De violence en violence, le parcours de Scott Cooper est une odyssée de souffrances dont les personnages subissent tout le poids de la culpabilité. Après « Crazy Heart », « Les Brasiers de la Colère » et Strictly Criminal », le réalisateur signe, pour l’heure, sa plus belle prestation en matière d’étude morale, en plus d’ajouter un western aux côtés des plus grands. C’est ce qui définit toute la mythologie Américaine, que ce soit au cinéma ou non. C’est pourquoi on explore une question qui tambourine les esprits, à la suite de génocides, à savoir celle de la cohabitation. La guerre a forgé des habitudes, des conditions de vie et une raison d’être à chacun, dès lors que cette personne respire encore. Ce qui passionne alors autant, c’est cette partition fataliste de l’Homme et sa motivation pour la survie. Certains s’en détourne en fermant les yeux, d’autres de parvienne pas à les ouvrir vers un avenir meilleur.

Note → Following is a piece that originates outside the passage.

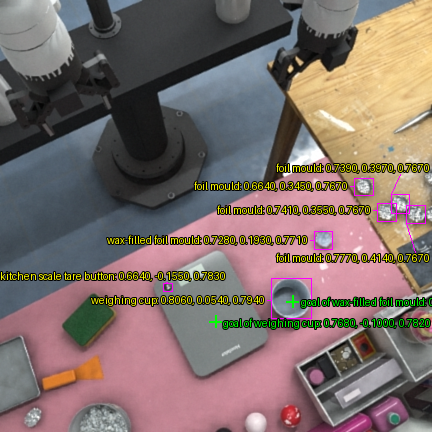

La structure du récit est très importante dans la démarche vers la rédemption qu’il tente de véhiculer. Nous partons d’un groupe de tuniques bleus, qui ont pour mission d’escorter leur dernier adversaire en territoire sacrée. Echo à la quête du Saint Graal ou pèlerinage vers Jérusalem, les comparaisons sont nombreuses et permettent de mettre en évidence un tournant dans la culture Américaine. La mort en fait partie, ou plus précisément le meurtre. Le jeu de mouvement est très significatif pour les survivants d’un périple non sans danger. Toujours crus et sans remord, l’impact des balles fait frissonner et interpelle notre sensibilité envers des personnages qui le sont également.
Le Capitaine Joseph Blocker (Christian Bale) a connu toutes sortes d’affrontements contre les Amérindiens. La sauvagerie s’en dégage, sans pitié, ni pardon. L’œuvre travaille alors sur cette transition nécessaire lorsqu’il devra faire route aux côtés du chef de guerre Cheyenne Yellow Hawk (Wes Studi) et sa famille. Chacun appréhende ses souvenirs comme une souffrance, mais la retraite vient les retirer à leur responsabilité ou leur métier. Le voyage qu’ils entreprennent alors n’est qu’un parcours dans le passé. Ils traversent les terres arrosées du sang de leurs camarades respectifs et c’est au tour de la sagesse d’annoncer sa couleur. Ensemble, il y a une issue vers le pardon, une issue qui les conduit en dehors de cette folie qui les a contraints à la brutalité.
Rosalie Quaid (Rosamund Pike) et sa vive expérience de la violence font qu’elle dresse le portrait d’une victime. Mais il n’y a pas que cela dans ce monde qui nuance toutes les personnalités. Le prédateur peut basculer au rang de proie et inversement. Le cycle du carnage sévie ces terres qui isole l’Homme de la civilisation occidentale. Sa foi est mise à l’épreuve et lorsque la mort vient ôter la vie de quelqu’un, il n’y a que larmes et poussières qui se partagent. Chacun porte les souffrances de son compagnon de route et l’image que donne le groupe s’apparente davantage à une famille de substitution. Bien que les divergences de cultures les séparent, on trouve bien des points communs dans l’honneur et la sincérité, chose que l’on découvre avec une grande empathie auprès du mixage héros et anti-héros.
Ainsi, « Hostiles » renvoie au profond « Impitoyable » de Clint Eastwood, avec une décharge plus guerrière et sans concession, quand il le faut. On explore une profonde cicatrice dans la culture Américaine, dans laquelle on se permet d’harmoniser l’Homme et son mal être sur Terre. Le destin les rassemble à une cause qui ne leur est pas toujours destiné. Le choix, chacun le possède. Malheureusement, tout le monde ne possède pas la sagesse requise, ni le courage nécessaire pour tirer droit au but. Le passé n’est plus une nostalgie que l’on exploite pour le pur divertissement, bien que certaines séquences soulignent durement le propos. Le récit est contemporain et il surclasse de loin la plupart des œuvres qui ont échoué dans le style intimiste et lyrique.